From EurekAlert (Australian National University):
Physicists have found a radical new way [to] confine electromagnetic energy without it leaking away, akin to throwing a pebble into a pond with no splash. The theory could have broad ranging applications from explaining dark matter to combating energy losses in future technologies. However, it appears to contradict a fundamental tenet of electrodynamics, that accelerated charges create electromagnetic radiation, said lead researcher Dr Andrey Miroshnichenko from The Australian National University (ANU).
"This problem has puzzled many people. It took us a year to get this concept clear in our heads," said Dr Miroshnichenko, from the ANU Research School of Physics and Engineering. The fundamental new theory could be used in quantum computers, lead to new laser technology and may even hold the key to understanding how matter itself hangs together.

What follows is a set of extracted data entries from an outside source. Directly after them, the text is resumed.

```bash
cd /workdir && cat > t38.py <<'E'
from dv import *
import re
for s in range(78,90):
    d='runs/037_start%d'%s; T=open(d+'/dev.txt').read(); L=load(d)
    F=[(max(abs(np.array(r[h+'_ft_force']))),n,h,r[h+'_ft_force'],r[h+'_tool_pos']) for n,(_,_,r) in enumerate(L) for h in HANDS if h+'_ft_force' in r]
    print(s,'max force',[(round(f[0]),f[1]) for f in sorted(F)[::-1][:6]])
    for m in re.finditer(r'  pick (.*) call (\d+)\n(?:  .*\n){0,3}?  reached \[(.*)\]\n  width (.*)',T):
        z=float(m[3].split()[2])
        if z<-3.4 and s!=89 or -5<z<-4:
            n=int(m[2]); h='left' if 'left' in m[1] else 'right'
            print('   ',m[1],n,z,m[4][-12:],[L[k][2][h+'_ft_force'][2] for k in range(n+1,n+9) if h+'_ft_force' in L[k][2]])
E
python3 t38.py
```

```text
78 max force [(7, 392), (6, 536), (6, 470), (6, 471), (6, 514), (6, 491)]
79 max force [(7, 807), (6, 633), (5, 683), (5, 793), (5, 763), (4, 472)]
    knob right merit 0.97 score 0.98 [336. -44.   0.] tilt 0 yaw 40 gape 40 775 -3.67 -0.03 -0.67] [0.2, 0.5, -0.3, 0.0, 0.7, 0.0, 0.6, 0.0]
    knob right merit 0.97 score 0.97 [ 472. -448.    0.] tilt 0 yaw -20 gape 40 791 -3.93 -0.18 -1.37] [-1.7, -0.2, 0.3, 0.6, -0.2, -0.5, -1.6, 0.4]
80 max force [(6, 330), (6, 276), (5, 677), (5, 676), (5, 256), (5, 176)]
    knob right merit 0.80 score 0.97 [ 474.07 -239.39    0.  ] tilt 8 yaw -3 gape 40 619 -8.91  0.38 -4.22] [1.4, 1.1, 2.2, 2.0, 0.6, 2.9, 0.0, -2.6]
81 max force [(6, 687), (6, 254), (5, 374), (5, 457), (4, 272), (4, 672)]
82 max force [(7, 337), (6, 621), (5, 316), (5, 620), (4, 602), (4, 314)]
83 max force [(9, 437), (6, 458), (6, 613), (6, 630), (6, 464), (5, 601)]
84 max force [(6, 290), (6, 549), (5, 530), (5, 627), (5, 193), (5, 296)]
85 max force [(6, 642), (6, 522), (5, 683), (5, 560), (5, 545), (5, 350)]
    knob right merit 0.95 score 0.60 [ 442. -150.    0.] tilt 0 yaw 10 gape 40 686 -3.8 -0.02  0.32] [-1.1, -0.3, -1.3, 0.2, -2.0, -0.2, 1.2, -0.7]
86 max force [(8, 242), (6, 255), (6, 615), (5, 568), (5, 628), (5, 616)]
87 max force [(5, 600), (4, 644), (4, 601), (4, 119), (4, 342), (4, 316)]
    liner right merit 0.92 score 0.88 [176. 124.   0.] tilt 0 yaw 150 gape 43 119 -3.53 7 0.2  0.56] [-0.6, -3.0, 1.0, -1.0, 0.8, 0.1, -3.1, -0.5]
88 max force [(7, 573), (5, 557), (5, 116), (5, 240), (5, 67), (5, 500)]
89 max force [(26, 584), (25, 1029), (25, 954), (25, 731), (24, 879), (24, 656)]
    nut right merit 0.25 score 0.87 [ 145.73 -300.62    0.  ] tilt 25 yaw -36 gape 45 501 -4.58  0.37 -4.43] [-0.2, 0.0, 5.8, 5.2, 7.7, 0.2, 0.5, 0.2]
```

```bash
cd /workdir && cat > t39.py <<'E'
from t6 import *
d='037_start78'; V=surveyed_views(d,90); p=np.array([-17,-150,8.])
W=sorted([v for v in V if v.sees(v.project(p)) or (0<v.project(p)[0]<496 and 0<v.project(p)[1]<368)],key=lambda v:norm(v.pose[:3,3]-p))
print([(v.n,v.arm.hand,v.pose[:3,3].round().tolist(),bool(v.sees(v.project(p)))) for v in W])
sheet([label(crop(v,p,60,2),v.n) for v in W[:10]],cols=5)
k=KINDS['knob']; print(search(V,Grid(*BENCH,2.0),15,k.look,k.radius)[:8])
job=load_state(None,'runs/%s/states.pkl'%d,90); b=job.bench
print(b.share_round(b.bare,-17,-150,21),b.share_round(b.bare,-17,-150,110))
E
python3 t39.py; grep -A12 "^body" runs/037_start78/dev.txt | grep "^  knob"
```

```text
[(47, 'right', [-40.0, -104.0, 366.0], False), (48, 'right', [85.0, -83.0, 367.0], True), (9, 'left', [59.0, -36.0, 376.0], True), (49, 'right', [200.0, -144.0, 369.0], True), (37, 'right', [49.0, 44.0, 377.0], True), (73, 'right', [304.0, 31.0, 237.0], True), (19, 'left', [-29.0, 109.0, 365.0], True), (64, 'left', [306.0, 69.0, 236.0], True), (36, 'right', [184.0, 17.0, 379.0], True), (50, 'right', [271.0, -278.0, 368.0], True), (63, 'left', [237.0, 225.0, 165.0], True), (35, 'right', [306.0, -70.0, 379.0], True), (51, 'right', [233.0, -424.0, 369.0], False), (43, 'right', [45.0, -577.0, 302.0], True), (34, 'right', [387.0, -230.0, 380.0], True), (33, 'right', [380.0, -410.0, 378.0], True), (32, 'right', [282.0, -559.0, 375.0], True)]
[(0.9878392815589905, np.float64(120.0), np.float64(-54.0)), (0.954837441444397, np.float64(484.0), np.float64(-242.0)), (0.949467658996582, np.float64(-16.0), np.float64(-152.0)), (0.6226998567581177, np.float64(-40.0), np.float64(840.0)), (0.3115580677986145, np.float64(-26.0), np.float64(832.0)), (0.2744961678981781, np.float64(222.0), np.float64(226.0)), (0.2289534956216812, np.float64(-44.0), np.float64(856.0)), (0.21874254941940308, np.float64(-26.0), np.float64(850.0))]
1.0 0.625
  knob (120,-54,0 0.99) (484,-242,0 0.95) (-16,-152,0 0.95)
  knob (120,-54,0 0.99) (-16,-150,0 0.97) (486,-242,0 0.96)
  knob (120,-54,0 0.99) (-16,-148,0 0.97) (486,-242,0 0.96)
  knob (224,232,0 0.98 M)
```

"Ever since the beginning of quantum mechanics people have been looking for a configuration which could explain the stability of atoms and why orbiting electrons do not radiate," Dr Miroshnichenko said. The absence of radiation is the result of the current being divided between two different components, a conventional electric dipole and a toroidal dipole (associated with poloidal current configuration), which produce identical fields at a distance. If these two configurations are out of phase then the radiation will be cancelled out, even though the electromagnetic fields are non-zero in the area close to the currents.
Dr Miroshnichenko, in collaboration with colleagues from Germany and Singapore, successfully tested his new theory with a single silicon nanodiscs between 160 and 310 nanometres in diameter and 50 nanometres high, which he was able to make effectively invisible by cancelling the disc's scattering of visible light.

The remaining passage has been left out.